BARISAN.CO – Tuli kongenital merupakan gangguan pendengaran terberat pada bayi. Ini dapat berupa tuli sebagian maupun total yang disebabkan oleh riwayat kehamilan dan kelahiran. Menurut WHO, terdapat 38.000 anak yang lahir tuli setiap tahunnya di Asia Tenggara. Di Indonesia sendiri, terdapat 0,1% tuli kongenital untuk setiap angka kelahiran hidup.
Gangguan pendengaran merupakan gangguan sensorik yang menyerang saraf. Sehinga gangguan sensorik sering ditemukan yang mempengaruhi saraf karena adanay gangguan konduktif (penghantaran suara), atau campuran keduanya. Tuli kongenital ini berbahaya bagi anak karena dapat mengganggu perkembangan bicara, kognitif, maupun sosial anak.
Menurut Hably Warganegara, dokter spesialis THT, bedah kepala dan leher Rumah Sakit Pondok Indah Jakarta, di Indonesia terdapat sekitar 5.000 bayi yang lahir dengan risiko penyakit ini setiap tahun. Sayangnya, gangguan ini tidak dapat langsung dideteksi.
Cara mudah mendeteksi
Hably menjelaskan cara sederhana bagi orang tua untuk mendeteksi gangguan ini pada bayi. Menurutnya, hal pertama yang akan dialami anak adalah ketidakmampuannya untuk berbicara di usia lebih dari satu tahun.
“Umumnya, anak usia satu tahun sudah bisa berbicara. Kalau mereka mengalami kesulitan untuk mengucap kata, misalnya ‘mama’ dan ‘papa’ saja, ada kemungkinan bahwa ia mengalami tuli kongenital,” katanya seperti dirilis Tempo.

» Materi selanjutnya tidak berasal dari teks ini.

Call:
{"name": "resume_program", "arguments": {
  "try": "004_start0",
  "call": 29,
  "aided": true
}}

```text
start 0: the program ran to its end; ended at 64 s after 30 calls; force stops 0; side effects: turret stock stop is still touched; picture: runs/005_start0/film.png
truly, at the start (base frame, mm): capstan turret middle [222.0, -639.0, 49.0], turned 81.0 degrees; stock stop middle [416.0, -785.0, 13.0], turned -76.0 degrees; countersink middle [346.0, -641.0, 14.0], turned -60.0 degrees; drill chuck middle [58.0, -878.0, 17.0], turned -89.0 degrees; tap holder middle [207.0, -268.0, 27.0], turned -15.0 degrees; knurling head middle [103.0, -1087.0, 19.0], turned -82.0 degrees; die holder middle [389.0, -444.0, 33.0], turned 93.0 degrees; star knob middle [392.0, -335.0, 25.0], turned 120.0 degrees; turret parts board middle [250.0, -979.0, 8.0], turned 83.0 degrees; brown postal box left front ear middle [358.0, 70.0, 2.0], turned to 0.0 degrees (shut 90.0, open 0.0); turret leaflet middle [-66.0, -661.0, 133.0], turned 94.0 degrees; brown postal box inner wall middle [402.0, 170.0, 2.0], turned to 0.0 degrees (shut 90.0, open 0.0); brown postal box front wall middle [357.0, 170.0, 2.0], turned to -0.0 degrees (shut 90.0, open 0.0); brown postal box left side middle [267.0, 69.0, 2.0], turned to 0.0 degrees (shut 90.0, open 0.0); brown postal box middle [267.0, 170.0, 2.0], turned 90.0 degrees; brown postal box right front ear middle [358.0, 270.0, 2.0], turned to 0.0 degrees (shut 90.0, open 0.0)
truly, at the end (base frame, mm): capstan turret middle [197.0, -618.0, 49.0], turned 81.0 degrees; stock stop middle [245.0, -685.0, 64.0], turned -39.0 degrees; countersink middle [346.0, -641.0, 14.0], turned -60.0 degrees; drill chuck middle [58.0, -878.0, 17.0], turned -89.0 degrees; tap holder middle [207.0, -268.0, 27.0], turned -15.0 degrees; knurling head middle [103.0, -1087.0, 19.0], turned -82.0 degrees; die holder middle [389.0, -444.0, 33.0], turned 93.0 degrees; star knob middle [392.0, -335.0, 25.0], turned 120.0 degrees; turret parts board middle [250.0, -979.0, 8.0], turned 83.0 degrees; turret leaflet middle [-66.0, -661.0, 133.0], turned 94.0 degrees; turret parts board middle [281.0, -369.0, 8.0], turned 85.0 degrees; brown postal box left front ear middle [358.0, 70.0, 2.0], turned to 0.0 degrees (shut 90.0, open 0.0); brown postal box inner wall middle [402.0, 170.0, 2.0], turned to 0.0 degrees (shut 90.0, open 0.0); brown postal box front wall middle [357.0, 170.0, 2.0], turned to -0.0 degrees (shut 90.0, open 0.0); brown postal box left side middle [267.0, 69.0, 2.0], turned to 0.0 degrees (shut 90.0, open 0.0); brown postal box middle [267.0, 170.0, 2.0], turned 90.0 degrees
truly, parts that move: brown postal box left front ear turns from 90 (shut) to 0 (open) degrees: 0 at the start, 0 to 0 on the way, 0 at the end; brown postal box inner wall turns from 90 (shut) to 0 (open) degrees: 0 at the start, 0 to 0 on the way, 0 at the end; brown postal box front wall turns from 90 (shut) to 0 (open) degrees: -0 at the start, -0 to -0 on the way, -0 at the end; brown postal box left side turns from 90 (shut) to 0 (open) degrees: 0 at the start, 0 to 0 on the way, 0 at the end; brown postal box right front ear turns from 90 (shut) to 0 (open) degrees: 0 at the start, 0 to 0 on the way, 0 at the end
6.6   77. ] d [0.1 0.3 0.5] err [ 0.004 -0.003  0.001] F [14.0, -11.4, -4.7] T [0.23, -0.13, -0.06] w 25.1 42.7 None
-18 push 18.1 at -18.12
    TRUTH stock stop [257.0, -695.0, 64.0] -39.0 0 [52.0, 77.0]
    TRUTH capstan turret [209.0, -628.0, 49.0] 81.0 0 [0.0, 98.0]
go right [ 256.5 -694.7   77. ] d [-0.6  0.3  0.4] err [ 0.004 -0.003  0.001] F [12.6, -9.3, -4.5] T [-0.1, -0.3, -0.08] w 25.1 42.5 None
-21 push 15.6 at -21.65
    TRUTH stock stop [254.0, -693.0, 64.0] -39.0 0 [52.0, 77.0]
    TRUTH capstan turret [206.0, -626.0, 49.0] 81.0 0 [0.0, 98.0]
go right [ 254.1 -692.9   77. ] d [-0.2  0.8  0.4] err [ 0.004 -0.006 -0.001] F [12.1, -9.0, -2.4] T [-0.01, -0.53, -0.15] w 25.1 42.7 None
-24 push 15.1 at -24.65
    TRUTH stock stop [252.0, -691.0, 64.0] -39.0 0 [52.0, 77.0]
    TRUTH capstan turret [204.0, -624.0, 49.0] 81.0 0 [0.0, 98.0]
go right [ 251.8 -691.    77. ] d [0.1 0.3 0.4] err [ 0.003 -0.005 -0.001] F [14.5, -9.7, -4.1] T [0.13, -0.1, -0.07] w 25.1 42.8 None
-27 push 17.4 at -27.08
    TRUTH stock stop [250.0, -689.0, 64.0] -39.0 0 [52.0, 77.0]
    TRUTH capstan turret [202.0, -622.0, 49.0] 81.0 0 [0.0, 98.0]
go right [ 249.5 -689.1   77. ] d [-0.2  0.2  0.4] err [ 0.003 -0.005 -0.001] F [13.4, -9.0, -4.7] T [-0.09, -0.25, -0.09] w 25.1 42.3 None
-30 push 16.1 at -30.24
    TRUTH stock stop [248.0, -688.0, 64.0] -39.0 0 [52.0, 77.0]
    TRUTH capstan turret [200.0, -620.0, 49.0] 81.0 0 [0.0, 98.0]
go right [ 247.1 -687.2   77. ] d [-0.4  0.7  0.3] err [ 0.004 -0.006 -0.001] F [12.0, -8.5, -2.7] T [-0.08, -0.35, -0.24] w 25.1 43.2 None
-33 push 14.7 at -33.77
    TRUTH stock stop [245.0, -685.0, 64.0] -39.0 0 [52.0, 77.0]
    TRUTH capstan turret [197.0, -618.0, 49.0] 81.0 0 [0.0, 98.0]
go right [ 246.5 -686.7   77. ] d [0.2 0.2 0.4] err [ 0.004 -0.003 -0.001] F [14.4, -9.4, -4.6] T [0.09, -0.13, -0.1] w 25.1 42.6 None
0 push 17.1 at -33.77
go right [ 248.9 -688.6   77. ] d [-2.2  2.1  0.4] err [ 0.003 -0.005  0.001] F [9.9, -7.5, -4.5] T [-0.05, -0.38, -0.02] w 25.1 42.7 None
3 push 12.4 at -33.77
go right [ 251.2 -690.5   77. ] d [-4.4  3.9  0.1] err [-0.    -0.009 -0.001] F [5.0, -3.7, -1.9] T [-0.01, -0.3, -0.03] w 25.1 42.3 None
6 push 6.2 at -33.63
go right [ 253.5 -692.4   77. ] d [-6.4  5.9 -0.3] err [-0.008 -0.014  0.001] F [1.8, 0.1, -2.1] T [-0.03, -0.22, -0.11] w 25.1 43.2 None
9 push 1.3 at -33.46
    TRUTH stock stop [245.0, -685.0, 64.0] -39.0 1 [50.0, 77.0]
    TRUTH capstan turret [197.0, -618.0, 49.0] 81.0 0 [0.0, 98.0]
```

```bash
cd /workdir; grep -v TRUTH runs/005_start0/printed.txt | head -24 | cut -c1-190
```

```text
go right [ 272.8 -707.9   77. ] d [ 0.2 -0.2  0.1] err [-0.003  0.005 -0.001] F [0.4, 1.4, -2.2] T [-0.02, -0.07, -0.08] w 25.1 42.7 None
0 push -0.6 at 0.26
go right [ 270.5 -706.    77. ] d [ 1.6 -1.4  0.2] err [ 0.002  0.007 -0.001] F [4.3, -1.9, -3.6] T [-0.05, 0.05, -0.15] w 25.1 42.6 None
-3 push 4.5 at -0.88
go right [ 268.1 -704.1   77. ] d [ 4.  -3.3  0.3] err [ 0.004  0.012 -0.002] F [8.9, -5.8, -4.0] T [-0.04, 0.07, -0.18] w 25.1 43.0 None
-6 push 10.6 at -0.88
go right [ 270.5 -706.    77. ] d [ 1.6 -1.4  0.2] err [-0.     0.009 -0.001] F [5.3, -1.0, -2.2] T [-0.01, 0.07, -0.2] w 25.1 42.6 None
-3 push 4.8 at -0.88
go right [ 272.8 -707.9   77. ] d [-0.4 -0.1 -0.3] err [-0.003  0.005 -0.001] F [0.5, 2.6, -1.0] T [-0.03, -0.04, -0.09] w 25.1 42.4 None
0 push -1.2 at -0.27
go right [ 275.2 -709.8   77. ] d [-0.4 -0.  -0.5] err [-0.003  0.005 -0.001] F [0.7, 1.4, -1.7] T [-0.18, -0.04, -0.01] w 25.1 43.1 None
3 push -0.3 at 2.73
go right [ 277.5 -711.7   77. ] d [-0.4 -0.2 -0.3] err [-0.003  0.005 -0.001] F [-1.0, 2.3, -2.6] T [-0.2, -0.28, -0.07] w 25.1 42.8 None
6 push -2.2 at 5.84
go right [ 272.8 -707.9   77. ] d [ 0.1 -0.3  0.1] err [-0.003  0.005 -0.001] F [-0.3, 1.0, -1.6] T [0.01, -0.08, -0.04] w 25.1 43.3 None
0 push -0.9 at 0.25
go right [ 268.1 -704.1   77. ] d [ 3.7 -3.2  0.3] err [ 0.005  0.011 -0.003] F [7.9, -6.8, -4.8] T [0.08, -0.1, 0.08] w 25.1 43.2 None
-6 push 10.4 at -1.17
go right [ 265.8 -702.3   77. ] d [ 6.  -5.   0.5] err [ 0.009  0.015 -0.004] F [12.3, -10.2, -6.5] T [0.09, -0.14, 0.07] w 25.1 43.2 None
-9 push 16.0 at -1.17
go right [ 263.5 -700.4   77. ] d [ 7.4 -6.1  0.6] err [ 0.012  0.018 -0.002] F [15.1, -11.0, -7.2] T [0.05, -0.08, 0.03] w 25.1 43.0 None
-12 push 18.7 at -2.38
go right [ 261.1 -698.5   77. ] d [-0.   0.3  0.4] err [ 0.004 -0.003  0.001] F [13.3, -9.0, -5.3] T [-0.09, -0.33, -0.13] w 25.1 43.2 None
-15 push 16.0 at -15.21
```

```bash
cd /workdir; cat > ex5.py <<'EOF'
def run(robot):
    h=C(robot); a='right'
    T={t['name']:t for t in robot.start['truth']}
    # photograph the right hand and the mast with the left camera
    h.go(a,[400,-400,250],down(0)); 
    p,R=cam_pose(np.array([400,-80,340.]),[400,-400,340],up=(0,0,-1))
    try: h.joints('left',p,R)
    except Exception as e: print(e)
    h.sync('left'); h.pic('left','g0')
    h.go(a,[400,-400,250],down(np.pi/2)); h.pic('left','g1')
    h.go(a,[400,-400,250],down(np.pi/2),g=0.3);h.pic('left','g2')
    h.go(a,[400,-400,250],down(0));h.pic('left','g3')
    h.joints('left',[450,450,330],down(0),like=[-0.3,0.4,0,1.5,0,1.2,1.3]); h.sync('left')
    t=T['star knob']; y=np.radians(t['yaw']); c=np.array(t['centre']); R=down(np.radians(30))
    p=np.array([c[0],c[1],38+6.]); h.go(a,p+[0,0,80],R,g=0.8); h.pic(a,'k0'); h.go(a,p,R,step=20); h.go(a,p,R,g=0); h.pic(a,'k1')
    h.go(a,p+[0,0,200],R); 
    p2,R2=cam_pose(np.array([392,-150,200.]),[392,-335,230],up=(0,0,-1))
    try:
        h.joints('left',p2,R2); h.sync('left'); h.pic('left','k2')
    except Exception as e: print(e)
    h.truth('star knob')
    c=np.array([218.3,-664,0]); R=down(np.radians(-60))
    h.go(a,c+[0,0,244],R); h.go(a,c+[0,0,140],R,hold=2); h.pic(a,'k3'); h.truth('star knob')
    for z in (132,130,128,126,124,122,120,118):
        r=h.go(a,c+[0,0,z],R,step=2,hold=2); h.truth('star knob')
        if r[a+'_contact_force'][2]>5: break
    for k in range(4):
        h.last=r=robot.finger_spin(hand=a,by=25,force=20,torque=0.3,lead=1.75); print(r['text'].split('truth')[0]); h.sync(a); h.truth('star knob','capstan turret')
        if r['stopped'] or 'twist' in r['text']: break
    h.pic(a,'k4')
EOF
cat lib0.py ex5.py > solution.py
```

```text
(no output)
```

Selain belum bisa berbicara, cara lainnya adalah memperhatikan refleksnya terhadap suara. Menurut dokter Hably, penderita tuli kongenital akan menunjukkan refleks moro atau kaget saat mendengar suara yang keras.
“Kagetnya itu selain badannya bergetar dan kedua tangannya juga akan ikut terangkat,” katanya.
Lebih dari itu, hal lain yang dapat orangtua deteksi adalah kebiasaan bayi untuk auropalpebra atau sering mengejapkan mata, grimacing atau mengerutkan wajah, berhenti menyusu, bernapas, dan ritme jantungnya menjadi lebih cepat.
Namun, untuk memastikan kebenarannya, dokter Hably pun menyarankan untuk melakukan skrining pendengaran otoacoustic emission atau OAE adalah skrining pendengaran untuk menilai sela rambut yang terdapat di rumah siput.
Penanganan tuli kongenital
Apabila gejala yang nampak pada anak atau anak terlanjur mengalami kondisi ini. Maka penanganannya melibatkan tim medis yang terdiri atas dokter THT, audiologist, dan dokter anak. Anak yang tidak tertangani sampai usia 2 tahun dapat timbul gangguan berbicara, menulis, dan interaksi sosial yang kurang.
Sebaiknya, penanganan gangguan pendengaran dilakukan sebelum usia 6 bulan atau dimulai sesegera mungkin. Penanganan yang dilakukan dapat berupa pemakaian alat bantu dengar atau implan koklea. Dengan penanganan yang tepat dan cepat, penderita gangguan pendengaran kongenital dapat tumbuh normal dan mengejar ketinggalan perkembangan yang dialami.